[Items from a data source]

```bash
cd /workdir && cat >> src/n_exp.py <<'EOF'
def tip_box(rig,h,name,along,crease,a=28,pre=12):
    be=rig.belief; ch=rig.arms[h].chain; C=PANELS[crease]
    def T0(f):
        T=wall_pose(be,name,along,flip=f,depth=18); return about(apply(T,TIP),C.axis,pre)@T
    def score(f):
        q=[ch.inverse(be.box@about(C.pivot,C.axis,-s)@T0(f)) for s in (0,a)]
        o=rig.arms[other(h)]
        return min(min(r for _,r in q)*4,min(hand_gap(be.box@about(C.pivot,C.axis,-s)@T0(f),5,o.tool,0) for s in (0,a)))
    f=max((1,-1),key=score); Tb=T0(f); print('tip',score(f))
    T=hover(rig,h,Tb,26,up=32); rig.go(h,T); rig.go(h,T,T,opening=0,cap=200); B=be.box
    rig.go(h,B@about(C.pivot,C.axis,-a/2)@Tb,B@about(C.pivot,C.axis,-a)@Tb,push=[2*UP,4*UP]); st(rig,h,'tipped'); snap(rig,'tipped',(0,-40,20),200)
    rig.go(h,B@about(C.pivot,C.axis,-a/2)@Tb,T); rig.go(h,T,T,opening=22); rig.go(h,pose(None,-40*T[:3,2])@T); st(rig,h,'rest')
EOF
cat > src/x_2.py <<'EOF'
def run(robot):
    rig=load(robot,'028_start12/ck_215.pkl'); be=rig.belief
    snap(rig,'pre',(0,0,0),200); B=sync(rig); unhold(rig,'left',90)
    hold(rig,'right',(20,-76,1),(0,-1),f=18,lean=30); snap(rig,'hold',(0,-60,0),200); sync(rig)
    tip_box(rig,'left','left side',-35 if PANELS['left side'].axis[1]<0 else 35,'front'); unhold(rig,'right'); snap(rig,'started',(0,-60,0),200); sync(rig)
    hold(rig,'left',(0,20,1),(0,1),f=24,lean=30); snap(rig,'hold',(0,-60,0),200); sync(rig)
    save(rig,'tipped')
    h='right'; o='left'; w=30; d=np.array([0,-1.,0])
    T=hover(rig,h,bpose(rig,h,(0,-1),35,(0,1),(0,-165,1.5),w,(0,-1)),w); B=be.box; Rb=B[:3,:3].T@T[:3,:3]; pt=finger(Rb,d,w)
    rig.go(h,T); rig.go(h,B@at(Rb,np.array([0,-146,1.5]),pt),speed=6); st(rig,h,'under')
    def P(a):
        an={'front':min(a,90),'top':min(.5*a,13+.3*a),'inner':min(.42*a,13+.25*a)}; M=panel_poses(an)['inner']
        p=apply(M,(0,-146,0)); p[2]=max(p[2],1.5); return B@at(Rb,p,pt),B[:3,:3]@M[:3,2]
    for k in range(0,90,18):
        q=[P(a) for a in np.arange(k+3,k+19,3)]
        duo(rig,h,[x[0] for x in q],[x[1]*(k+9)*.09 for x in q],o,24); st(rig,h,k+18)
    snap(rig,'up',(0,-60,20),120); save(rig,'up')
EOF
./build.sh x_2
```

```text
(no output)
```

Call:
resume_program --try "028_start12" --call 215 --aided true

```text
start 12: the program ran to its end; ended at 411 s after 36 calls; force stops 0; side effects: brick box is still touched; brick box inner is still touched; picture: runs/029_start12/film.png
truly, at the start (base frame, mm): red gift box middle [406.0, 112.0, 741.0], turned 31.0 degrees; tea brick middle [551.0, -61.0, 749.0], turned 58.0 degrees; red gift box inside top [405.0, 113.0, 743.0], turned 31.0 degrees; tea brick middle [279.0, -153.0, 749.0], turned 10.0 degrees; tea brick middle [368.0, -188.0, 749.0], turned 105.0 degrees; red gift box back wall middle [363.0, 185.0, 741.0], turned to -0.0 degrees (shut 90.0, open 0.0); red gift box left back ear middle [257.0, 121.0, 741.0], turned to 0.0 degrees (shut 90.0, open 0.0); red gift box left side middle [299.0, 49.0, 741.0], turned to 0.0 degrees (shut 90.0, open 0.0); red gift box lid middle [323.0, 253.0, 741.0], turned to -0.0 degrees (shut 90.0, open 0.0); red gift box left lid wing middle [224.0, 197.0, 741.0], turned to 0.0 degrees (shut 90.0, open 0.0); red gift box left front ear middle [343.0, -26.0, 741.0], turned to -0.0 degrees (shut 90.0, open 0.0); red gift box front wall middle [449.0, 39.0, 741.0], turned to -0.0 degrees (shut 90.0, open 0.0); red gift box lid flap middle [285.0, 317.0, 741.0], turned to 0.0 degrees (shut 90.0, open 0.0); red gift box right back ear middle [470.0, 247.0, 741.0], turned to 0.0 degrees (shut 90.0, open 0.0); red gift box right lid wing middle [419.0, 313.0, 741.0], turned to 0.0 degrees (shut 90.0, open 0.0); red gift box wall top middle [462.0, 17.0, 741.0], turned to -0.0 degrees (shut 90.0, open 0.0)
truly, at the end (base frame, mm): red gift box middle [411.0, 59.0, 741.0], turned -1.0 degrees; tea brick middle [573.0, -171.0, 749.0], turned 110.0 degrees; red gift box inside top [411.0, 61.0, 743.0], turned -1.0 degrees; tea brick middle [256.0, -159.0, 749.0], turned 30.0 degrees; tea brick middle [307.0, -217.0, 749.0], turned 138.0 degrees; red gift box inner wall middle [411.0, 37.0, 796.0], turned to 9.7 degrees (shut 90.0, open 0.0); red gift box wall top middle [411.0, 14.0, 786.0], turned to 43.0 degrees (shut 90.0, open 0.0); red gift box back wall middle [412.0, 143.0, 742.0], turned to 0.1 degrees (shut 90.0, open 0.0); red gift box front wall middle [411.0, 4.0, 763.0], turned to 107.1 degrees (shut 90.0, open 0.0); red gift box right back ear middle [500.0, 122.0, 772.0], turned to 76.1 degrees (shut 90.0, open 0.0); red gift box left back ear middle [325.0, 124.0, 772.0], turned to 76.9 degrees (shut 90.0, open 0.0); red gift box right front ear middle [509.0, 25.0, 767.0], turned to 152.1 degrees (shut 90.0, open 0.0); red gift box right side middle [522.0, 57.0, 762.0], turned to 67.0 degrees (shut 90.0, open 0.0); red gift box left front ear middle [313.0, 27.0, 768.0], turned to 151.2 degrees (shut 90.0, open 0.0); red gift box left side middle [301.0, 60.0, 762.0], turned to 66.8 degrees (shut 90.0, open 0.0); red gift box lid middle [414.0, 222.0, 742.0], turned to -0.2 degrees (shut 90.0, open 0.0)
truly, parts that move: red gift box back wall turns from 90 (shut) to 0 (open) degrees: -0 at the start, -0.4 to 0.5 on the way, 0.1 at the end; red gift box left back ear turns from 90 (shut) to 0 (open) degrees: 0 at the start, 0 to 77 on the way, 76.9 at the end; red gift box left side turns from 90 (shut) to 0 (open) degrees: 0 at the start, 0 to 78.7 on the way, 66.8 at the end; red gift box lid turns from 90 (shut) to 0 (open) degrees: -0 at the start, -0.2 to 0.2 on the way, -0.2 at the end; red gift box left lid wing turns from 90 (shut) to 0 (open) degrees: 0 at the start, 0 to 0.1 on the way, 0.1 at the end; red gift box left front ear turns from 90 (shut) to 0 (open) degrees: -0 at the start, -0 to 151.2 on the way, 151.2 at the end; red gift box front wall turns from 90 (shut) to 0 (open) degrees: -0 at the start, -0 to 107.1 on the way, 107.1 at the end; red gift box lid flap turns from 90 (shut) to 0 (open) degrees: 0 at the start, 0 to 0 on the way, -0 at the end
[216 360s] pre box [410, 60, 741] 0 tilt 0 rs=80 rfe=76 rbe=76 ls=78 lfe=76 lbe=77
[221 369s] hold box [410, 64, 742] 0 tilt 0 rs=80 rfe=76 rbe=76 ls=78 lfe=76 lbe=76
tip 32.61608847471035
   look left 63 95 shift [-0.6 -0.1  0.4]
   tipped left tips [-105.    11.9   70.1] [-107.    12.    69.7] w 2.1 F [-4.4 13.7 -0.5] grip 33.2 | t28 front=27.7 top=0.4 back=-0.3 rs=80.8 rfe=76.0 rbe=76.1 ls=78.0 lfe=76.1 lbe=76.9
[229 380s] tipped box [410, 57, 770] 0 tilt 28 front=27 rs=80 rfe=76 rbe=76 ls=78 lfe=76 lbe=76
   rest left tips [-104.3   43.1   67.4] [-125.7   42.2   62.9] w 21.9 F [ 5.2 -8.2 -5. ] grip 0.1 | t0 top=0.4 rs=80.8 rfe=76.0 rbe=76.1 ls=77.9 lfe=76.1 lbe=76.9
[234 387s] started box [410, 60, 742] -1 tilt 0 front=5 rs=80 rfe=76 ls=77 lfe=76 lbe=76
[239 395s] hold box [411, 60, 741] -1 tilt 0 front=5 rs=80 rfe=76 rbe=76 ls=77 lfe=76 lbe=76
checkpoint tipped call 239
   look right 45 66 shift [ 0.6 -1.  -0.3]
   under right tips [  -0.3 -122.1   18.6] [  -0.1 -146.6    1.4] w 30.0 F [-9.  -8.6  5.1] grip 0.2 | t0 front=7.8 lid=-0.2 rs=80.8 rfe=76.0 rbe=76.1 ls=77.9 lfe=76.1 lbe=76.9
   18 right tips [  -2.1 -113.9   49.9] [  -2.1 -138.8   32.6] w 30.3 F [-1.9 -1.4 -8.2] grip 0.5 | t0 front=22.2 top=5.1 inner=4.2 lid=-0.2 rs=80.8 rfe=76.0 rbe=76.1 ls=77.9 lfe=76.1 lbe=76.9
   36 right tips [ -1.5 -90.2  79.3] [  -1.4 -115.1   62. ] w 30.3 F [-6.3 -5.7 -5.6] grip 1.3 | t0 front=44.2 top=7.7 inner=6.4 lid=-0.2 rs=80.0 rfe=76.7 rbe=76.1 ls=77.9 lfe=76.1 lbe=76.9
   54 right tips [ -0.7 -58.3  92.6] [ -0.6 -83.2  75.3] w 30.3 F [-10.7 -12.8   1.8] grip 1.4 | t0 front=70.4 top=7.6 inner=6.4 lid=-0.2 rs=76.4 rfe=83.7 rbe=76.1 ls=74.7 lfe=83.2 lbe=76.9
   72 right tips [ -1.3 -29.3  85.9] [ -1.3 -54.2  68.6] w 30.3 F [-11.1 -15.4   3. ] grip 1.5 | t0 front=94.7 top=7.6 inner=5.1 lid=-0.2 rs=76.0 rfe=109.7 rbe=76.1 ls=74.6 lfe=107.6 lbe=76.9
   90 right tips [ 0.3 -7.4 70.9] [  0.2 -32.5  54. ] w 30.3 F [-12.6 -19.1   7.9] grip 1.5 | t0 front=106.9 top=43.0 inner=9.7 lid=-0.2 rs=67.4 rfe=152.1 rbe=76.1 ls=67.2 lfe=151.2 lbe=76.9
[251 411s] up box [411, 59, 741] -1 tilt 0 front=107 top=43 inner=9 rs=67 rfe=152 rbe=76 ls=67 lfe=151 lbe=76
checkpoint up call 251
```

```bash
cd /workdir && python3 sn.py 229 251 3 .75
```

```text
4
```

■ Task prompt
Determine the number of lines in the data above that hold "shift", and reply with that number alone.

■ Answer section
2